The encouraging news: First, American Christian teenagers overwhelmingly admire and practice the religion of their parents, just as other studies have shown that teens in general admire and like their parents. Second, teens generally like church, and in fact report that they would like to attend religious services even more than they currently do!
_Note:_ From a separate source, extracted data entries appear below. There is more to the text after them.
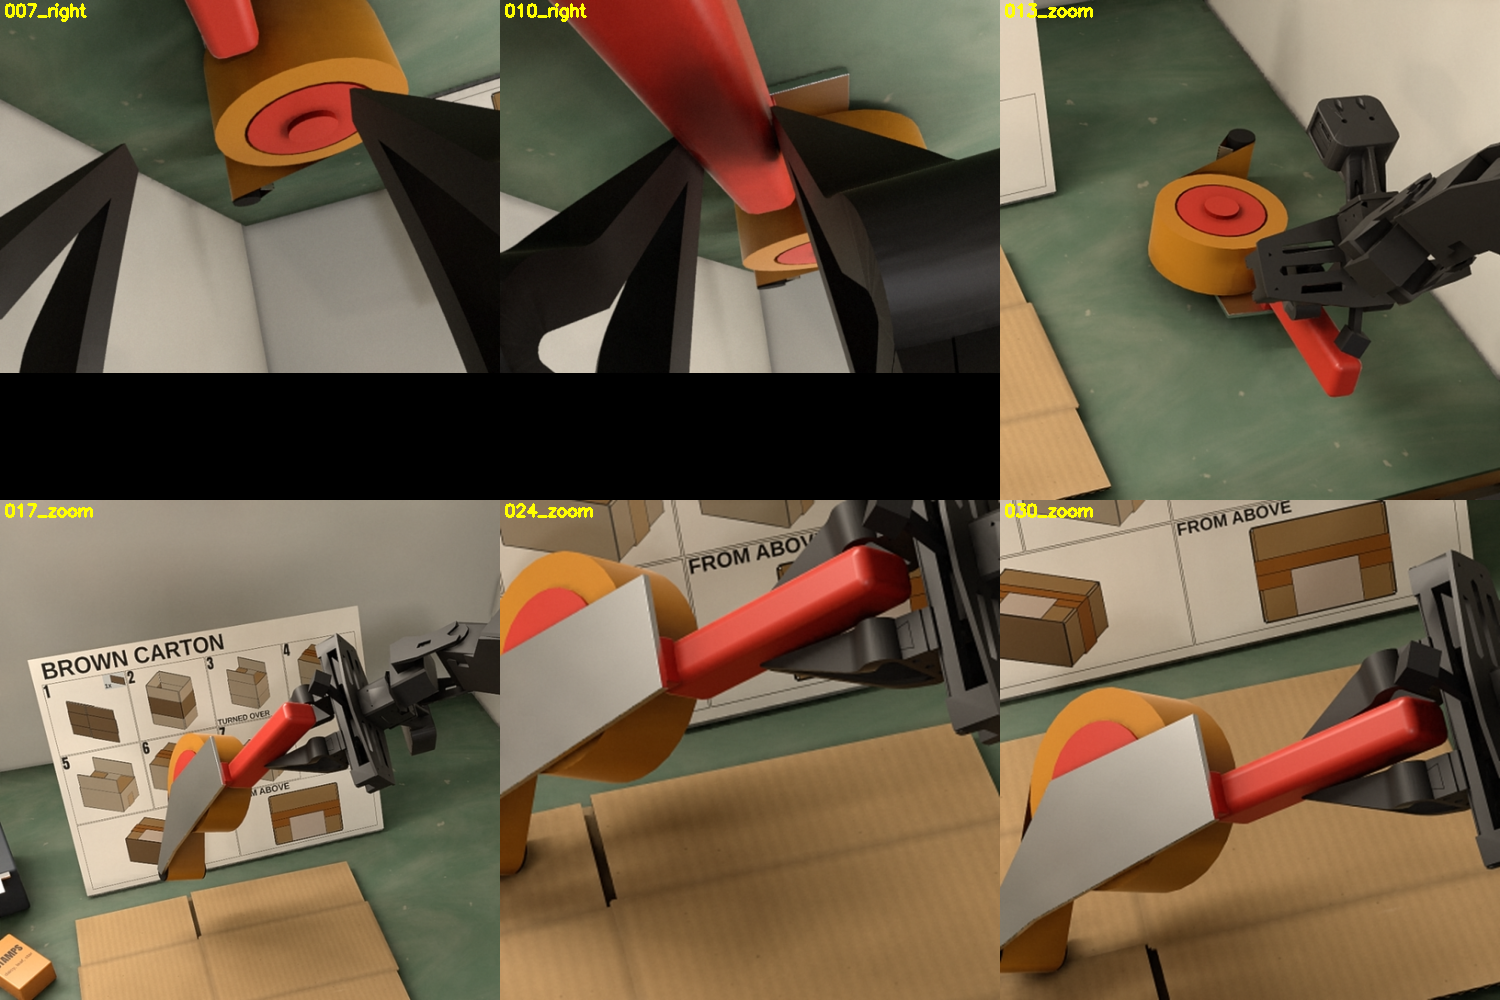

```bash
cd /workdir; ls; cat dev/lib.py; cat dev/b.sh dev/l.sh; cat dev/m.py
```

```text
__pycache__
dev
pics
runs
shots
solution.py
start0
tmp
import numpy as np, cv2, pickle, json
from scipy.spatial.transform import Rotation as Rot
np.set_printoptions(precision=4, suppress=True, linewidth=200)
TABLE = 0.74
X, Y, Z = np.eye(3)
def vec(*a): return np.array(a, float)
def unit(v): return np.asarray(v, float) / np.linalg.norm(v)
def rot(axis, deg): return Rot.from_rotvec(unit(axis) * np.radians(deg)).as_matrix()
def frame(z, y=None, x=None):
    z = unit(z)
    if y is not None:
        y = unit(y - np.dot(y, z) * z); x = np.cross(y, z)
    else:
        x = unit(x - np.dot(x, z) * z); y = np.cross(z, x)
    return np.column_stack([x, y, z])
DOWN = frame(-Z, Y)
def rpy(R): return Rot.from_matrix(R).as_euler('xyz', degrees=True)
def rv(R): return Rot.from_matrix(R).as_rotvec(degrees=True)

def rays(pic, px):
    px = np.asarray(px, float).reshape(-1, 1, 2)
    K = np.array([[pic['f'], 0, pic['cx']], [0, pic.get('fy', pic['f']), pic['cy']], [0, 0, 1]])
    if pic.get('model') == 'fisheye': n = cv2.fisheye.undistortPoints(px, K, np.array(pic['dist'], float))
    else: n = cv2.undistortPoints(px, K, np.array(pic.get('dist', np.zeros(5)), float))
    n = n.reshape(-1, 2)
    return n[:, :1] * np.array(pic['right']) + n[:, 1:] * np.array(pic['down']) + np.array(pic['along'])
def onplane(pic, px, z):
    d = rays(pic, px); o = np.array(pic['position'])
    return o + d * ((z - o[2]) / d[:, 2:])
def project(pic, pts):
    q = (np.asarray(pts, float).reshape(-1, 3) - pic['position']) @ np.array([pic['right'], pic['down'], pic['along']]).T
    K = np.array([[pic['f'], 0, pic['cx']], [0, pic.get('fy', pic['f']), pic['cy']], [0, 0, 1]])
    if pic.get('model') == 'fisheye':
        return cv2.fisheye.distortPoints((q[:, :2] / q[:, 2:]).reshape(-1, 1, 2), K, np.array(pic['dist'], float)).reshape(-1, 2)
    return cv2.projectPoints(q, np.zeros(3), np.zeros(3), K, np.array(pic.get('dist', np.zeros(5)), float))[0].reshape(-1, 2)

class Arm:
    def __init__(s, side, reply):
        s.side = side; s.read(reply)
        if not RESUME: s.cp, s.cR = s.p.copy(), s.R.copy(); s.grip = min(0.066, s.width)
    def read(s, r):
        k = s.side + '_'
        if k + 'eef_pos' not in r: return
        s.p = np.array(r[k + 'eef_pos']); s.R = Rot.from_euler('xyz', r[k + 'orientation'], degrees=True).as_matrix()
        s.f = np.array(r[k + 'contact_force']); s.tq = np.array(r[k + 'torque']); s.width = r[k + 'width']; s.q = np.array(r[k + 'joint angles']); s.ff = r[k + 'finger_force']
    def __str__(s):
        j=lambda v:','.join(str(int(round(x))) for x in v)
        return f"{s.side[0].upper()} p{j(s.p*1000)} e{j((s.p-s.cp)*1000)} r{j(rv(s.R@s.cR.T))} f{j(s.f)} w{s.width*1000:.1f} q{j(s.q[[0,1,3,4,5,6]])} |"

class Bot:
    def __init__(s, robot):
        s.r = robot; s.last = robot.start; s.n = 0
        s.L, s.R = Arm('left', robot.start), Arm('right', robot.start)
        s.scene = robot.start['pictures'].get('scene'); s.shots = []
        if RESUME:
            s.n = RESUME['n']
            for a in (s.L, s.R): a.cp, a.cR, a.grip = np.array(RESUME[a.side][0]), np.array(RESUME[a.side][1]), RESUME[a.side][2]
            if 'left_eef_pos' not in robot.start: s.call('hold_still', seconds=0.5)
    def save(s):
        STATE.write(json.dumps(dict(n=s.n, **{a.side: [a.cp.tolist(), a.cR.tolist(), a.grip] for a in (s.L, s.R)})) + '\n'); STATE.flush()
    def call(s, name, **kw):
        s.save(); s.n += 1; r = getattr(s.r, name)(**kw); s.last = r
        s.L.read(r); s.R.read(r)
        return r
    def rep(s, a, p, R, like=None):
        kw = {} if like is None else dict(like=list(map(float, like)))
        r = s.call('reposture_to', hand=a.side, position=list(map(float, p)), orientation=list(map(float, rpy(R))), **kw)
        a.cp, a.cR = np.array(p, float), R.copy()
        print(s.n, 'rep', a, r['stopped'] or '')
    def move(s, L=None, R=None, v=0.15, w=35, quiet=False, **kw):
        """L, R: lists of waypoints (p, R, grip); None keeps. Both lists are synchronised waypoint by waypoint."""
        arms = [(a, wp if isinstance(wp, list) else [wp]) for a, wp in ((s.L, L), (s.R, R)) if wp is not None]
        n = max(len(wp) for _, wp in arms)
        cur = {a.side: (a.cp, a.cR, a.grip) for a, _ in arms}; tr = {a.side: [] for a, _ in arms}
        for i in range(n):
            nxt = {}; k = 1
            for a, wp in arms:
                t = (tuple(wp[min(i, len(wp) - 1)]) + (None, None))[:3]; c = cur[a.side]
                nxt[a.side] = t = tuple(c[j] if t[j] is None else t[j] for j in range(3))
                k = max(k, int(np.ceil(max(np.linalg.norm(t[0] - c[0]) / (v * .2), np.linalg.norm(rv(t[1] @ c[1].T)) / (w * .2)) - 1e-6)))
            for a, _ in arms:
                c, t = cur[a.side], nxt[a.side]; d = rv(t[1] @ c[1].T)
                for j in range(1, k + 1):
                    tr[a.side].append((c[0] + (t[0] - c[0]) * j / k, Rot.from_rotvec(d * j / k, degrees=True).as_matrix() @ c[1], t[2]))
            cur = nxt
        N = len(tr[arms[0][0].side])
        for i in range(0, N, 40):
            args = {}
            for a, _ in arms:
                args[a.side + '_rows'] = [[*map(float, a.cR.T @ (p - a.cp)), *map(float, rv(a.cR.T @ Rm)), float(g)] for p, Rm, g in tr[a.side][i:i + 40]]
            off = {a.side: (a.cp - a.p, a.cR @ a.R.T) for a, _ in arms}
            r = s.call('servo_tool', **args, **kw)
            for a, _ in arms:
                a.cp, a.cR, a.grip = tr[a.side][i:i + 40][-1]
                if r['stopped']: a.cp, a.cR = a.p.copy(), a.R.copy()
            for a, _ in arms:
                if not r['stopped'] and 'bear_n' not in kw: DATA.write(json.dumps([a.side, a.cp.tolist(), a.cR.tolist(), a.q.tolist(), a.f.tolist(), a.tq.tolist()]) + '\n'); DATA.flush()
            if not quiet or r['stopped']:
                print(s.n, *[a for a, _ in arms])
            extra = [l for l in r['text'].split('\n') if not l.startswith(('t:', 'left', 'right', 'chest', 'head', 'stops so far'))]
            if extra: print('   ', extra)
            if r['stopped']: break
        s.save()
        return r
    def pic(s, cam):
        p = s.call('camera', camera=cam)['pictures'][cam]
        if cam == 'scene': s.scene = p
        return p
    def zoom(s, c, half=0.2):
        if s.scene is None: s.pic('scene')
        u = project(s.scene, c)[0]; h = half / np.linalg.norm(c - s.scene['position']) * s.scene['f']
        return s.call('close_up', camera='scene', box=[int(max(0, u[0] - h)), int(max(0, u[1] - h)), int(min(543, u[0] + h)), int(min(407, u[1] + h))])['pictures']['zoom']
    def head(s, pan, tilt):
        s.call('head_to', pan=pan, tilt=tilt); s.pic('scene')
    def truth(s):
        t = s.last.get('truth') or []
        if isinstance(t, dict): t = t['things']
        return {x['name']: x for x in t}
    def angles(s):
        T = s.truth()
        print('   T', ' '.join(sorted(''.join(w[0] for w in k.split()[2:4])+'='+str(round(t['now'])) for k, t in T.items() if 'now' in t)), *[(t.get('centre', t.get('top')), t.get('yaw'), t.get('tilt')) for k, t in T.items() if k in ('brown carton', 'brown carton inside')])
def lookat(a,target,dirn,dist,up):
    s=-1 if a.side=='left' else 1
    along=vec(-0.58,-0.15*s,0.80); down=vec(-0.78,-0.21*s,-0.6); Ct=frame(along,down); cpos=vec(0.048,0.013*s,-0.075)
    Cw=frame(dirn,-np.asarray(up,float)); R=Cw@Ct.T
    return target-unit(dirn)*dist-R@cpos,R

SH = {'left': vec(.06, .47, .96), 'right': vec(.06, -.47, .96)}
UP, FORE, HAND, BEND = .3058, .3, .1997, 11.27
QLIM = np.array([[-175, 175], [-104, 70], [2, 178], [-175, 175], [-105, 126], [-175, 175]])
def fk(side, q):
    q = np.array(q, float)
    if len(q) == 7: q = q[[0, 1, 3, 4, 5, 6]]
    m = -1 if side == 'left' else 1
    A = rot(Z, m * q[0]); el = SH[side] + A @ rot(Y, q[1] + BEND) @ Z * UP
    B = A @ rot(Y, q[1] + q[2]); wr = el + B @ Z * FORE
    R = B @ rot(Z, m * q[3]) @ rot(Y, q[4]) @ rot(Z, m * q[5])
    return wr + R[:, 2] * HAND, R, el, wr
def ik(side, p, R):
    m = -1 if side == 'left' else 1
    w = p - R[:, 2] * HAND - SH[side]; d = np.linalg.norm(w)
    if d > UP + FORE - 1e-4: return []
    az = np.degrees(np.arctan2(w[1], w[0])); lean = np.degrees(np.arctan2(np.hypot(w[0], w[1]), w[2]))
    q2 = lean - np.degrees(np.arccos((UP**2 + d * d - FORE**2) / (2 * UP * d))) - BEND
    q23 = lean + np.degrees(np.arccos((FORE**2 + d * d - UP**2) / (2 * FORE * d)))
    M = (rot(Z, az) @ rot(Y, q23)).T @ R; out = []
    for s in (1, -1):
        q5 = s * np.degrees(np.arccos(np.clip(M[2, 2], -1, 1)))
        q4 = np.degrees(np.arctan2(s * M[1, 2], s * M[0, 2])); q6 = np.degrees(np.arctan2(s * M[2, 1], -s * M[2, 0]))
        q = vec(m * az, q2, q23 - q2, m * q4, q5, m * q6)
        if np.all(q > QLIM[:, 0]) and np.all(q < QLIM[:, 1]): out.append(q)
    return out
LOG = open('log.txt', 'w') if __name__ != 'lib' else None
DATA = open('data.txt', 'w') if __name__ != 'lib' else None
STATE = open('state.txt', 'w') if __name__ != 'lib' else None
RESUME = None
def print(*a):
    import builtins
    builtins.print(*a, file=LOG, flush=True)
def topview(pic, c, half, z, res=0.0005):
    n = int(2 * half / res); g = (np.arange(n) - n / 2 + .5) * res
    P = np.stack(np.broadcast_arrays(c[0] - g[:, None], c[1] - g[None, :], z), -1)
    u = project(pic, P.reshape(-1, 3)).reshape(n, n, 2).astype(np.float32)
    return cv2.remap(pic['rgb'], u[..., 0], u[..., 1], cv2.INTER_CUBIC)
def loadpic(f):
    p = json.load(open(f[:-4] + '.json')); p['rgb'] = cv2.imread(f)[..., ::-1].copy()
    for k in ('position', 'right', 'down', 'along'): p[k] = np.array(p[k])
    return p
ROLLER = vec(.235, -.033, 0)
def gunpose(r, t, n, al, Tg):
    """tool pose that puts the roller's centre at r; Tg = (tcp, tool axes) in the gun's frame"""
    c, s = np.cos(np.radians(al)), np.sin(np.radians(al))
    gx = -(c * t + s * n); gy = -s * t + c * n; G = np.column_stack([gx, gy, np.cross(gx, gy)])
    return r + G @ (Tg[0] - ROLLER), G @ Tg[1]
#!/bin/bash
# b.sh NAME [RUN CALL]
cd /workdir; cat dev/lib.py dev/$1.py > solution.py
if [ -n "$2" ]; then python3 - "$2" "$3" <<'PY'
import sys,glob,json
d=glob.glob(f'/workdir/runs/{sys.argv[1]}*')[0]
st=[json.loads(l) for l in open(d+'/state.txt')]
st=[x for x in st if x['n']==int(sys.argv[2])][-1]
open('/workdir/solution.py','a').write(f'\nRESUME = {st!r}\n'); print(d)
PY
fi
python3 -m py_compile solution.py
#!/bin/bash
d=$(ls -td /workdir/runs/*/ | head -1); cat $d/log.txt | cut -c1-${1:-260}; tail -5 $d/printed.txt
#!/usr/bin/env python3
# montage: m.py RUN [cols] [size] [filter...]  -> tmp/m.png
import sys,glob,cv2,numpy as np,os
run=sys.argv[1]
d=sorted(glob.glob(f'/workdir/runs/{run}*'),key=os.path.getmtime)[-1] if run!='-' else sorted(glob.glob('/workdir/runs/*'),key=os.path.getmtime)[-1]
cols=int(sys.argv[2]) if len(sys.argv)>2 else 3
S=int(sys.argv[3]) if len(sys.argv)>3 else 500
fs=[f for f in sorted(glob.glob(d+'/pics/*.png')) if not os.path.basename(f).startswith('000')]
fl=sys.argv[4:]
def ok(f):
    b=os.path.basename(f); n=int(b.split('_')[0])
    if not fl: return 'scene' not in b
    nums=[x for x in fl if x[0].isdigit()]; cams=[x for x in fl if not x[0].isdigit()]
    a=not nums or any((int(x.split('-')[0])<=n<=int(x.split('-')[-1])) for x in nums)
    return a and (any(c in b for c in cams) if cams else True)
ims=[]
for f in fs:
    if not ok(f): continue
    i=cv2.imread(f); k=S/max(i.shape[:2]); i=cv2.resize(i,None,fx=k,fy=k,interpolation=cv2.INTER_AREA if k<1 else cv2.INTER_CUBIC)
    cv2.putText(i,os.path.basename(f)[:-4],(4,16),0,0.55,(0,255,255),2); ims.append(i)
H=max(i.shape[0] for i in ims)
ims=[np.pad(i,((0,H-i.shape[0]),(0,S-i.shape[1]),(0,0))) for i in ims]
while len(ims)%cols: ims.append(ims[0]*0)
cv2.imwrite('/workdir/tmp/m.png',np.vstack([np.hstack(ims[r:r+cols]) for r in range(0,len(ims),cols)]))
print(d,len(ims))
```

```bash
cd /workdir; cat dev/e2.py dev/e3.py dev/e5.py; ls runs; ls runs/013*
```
Third, teens do not identify themselves as “spiritual seekers,” meaning that they identify with some form of Christianity and are not exploring alternative religions.

Now for the challenging findings which, as Crouch puts it, “should rock the world of every church in the country: In spite of their generally positive attitude toward religion, almost no teenagers, from any religious background, can articulate the most basic beliefs of their faith.”

One 15-year old who “attends two church services every Sunday, Sunday school, church youth group, and Wednesday night Bible study, in response to a question about his personal beliefs, responded “I don’t really know how to answer that.” When he was then asked “Are there any beliefs that are important to you?” he responded, [Pause] “I don’t know.” [“Take your time if you want”] “I think you should just, if you’re gonna do something wrong then you should always ask for forgiveness and he’s gonna forgive you no matter what, ‘cause he gave up his only Son to take all the sins for you, so…”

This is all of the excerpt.